Le corps de l’artiste est son outil de base, son bien le plus précieux, tout d’abord grâce à sa tête, mais surtout pour son corps physique, dont il se sert comme outil. Pour être artiste contextuel, il faut, comme on l’a vu ci-dessus, faire l’expérience de la réalité : cette expérience se fait grâce au corps, qui y est confronté. L’artiste se met en scène, utilise son propre corps (et parfois celui du public) pour son œuvre. Il peut même devenir un outil de revendication, ce qui est très souvent le cas car les actions des artistes contextuels deviennent souvent de l’art politisé. Le corps est d’ailleurs rarement épargné dans ces œuvres, car les artistes aiment à tenter de montrer la futilité et l’emprisonnement de l’esprit dans cette enveloppe. Certains se serviront donc, comme Valie EXPORT, de leurs attributs pour dénoncer des pratiques dans Tapp- und Tastkino (« cinéma de palpation et de tâtonnement »), tout en faisant participer un public – ici plus masculin – à ces expériences (qui ont dû marquer les esprits).
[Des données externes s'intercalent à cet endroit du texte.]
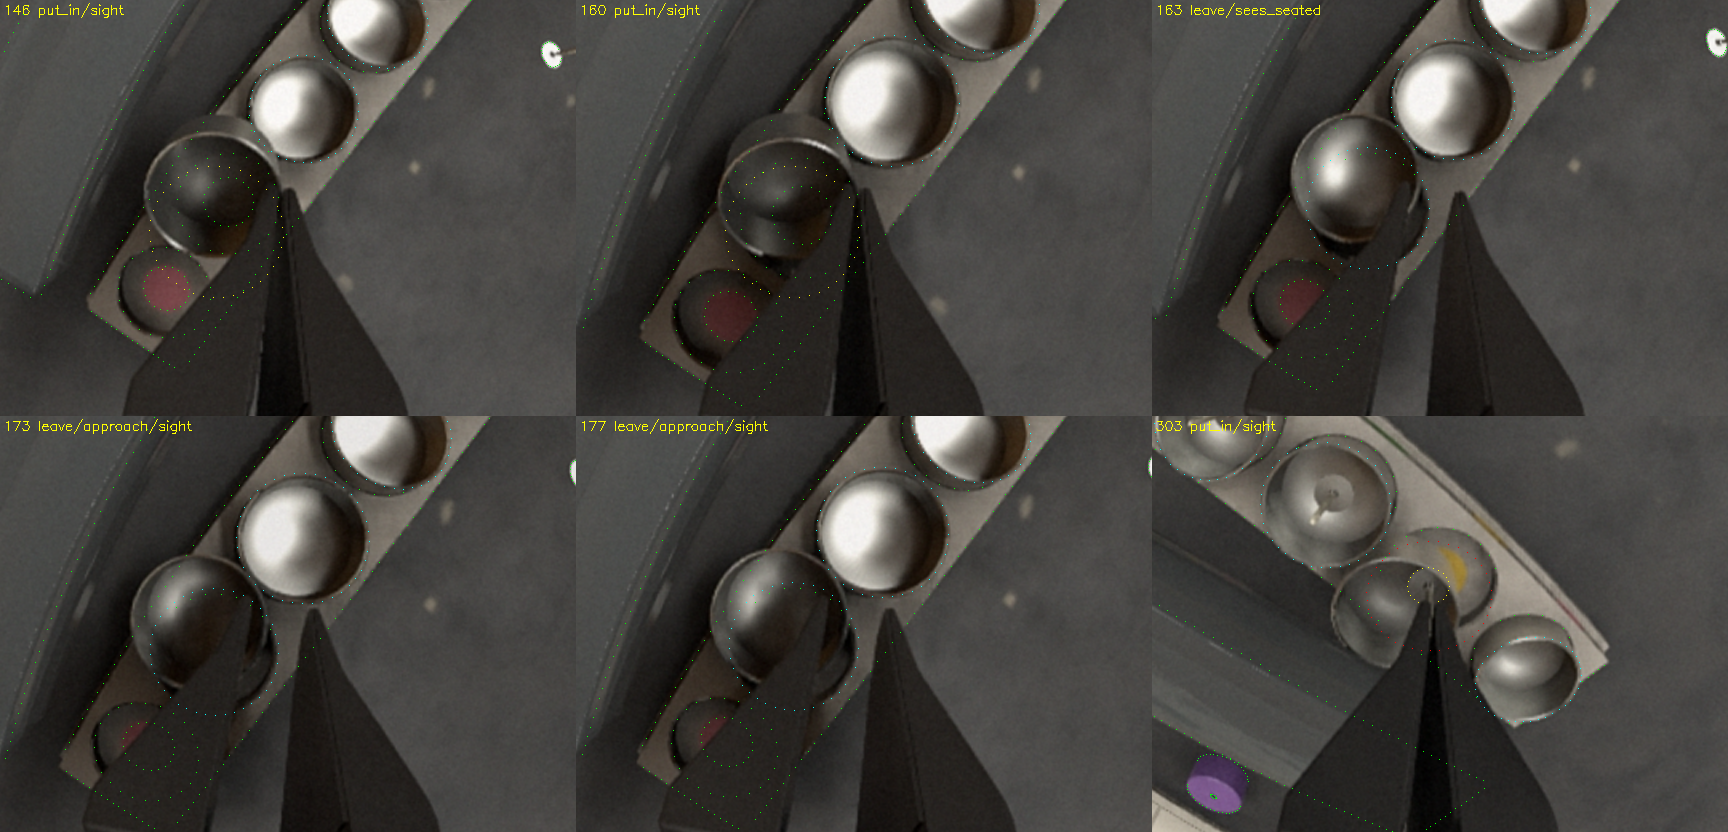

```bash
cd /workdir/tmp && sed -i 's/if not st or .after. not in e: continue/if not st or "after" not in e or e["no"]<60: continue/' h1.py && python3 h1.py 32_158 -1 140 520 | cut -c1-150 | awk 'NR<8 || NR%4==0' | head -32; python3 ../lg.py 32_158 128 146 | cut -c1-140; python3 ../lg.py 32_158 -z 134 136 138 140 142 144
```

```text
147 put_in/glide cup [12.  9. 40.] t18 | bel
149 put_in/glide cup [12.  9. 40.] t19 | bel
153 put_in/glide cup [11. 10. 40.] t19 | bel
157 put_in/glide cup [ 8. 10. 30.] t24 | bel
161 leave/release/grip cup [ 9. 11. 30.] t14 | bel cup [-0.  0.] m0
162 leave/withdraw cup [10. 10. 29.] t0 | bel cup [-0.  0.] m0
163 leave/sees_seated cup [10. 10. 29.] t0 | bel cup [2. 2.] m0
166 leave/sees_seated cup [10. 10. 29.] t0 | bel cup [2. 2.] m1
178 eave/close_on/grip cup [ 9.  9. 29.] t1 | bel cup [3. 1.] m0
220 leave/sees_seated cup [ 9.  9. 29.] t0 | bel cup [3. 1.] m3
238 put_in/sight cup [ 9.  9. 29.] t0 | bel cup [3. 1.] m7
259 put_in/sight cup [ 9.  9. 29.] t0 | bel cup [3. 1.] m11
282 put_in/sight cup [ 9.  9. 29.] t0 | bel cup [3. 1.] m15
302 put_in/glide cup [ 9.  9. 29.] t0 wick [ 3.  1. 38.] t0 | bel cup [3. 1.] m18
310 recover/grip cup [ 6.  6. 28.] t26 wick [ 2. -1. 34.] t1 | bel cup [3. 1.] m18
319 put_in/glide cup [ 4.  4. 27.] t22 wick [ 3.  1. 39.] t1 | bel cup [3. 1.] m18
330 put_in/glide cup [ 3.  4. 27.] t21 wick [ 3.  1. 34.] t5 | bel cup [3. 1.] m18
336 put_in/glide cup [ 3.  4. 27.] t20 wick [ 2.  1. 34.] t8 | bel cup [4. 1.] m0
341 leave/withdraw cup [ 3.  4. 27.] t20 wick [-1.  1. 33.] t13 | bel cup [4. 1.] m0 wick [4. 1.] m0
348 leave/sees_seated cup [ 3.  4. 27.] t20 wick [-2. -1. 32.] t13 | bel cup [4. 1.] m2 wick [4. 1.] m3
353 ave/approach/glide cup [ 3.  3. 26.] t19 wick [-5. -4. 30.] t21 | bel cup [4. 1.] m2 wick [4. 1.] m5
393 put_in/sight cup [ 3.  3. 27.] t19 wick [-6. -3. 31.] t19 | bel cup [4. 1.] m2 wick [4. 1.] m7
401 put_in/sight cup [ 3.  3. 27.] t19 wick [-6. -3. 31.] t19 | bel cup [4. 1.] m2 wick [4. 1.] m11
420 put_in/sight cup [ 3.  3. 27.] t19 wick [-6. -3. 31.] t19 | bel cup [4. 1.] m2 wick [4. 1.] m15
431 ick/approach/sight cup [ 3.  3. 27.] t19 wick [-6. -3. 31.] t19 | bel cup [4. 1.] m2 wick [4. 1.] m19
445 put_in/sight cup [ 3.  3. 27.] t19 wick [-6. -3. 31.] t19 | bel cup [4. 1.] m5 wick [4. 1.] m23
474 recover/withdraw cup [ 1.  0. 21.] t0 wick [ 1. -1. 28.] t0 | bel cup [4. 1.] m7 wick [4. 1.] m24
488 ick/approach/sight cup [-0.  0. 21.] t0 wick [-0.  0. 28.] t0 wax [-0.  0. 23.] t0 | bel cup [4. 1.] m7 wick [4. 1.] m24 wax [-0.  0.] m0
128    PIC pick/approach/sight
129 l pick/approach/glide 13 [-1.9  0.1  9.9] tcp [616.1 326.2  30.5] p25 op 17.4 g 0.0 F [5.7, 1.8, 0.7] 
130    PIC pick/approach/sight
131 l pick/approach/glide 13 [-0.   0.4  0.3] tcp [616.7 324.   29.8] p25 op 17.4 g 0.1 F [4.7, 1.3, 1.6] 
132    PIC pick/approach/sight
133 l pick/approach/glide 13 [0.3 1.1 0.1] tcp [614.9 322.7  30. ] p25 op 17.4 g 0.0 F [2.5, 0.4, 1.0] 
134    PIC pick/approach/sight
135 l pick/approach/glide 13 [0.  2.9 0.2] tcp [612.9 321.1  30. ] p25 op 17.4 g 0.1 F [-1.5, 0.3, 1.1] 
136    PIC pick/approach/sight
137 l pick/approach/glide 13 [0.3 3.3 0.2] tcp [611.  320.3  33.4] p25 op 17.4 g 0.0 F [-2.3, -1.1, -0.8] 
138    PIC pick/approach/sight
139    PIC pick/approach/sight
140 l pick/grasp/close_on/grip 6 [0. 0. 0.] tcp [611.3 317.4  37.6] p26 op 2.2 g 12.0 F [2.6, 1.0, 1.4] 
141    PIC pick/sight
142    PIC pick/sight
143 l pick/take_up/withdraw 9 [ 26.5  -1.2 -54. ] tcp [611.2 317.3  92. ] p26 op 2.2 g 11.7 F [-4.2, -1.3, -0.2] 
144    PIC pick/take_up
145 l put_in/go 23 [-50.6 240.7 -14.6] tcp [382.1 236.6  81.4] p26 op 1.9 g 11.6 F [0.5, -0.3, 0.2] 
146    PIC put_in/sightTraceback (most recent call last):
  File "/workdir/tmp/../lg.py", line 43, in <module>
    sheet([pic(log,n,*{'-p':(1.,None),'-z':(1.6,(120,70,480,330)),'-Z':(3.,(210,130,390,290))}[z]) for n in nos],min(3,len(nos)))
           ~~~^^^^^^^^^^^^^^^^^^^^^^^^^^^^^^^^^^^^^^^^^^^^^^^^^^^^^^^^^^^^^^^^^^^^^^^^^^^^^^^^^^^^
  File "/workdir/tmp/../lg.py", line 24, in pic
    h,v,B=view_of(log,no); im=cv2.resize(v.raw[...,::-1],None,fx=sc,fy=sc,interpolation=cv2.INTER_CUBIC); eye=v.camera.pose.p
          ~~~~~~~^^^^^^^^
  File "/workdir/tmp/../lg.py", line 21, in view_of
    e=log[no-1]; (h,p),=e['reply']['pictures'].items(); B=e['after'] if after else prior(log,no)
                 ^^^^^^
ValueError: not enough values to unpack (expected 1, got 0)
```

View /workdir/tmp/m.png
En effet, Valie EXPORT posa sur ses seins nus une boîte qui les recouvrait, ouverte par un petit rideau de théâtre ; elle présentait cette boîte aux passants, qui, en ouvrant le rideau et en tâtonnant, découvraient les seins nus de l’artiste. Cette revendication féministe dénonce selon Paul Ardenne ce que le corps féminin engendre « en termes de voyeurisme et de désir, du rapt d’image au fantasme de l’appropriation pure et simple. »[3]. Le corps de l’artiste est « la pièce » la plus importante pour faire passer ses revendications, elle confronte son corps à un contexte (la rue) un univers et va à l’encontre d’un public, expérimentant le toucher de son corps sans aucune protection, même vestimentaire ; pourtant, cette performance doit s’appuyer sur un autre élément pour fonctionner : le corps du public. En effet, si celui-ci n’avait pas participé en ouvrant le rideau, la portée de l’œuvre aurait été nulle et le message incompris. Le corps de l’artiste est donc primordial mais n’est rien sans l’intervention de celui du public, tout aussi indispensable à la création de l’œuvre.
 
            L’artiste contextuel se sert à la fois de ses travaux et de son corps – unique et original – comme actes de présence, marquant la création artistique dans un contexte étudié. Effectivement, ce corps offert au public est nominatif et individuel ; il est reconnaissable comme étant « une pièce » originale qui peut servir de signature pour son travail, ce que l’artiste n’hésite pas à faire. Selon Paul Ardenne, certains s’en contentent comme Ben qui, en 1972, s’immobilise dans plusieurs endroits avec une pancarte disant : Regardez-moi, cela suffit. La présence de l’artiste, pour reprendre ses mots, suffit ; suffit à faire savoir que la création artistique est présente, par le simple fait qu’un artiste le clame. D’autres préfèreront apposer un signe ou une signature qui leur est propre pour expérimenter un contexte et une réalité. On peut d’ailleurs remarquer l’émergence des graffs et tags, notamment à la fin des années 1960, à New York. Ces signes, distinctifs, sont à la fois œuvre et signature, permettant aux artistes de se faire connaître et d’être présent dans le milieu urbain en permanence. Dans un art contextuel, Ardenne explique que Frank Popper en a été le témoin direct et écrivit : « Ce phénomène [][deviendra] aux Etats-Unis un moyen de communication clandestine, puis un jeu créatif subtil, enfin une création collective indomptable, d’un fort impact social et esthétique.[4] » Les artistes investissent pour une durée indéterminée un espace urbain, comme une conquête de l’espace environnemental fait sur le vif – il ne faut pas oublier que c’est illégal – par leurs noms ou signe de reconnaissance Par ces tags, on voit l’importance de la présence de l’artiste qui veut signifier que c’est lui qui est là, qui existe et qui vit là ; le tagueur s’impose à la ville et à sa population. Paul Ardenne estime ces tags comme des « proclamations sociales. [] Si revendication il y a, elle se borne à vouloir faire constater, par le public, l’existence d’une identité »[5]. Ces actes de présence peuvent aussi se faire avec une appropriation de l’espace réel, légèrement différente de l’appropriation des murs de la ville ; Richard Long, artiste du Land Art, marqua sa présence dans la nature par la simple action de marcher, ce qui fit un chemin dans l’herbe sauvage. En effet, il fit des allers et venues sur une même ligne, juste pour marquer une présence humaine dans un lieu où elle était inexistante, œuvre intitulée A line made by walking . (fig.1)
 
 
            L’espace dans lequel nous évoluons constitue un contexte pour les artistes, espace réel pour lequel les artistes créent, que ce soit en pleine nature ou en milieu urbain.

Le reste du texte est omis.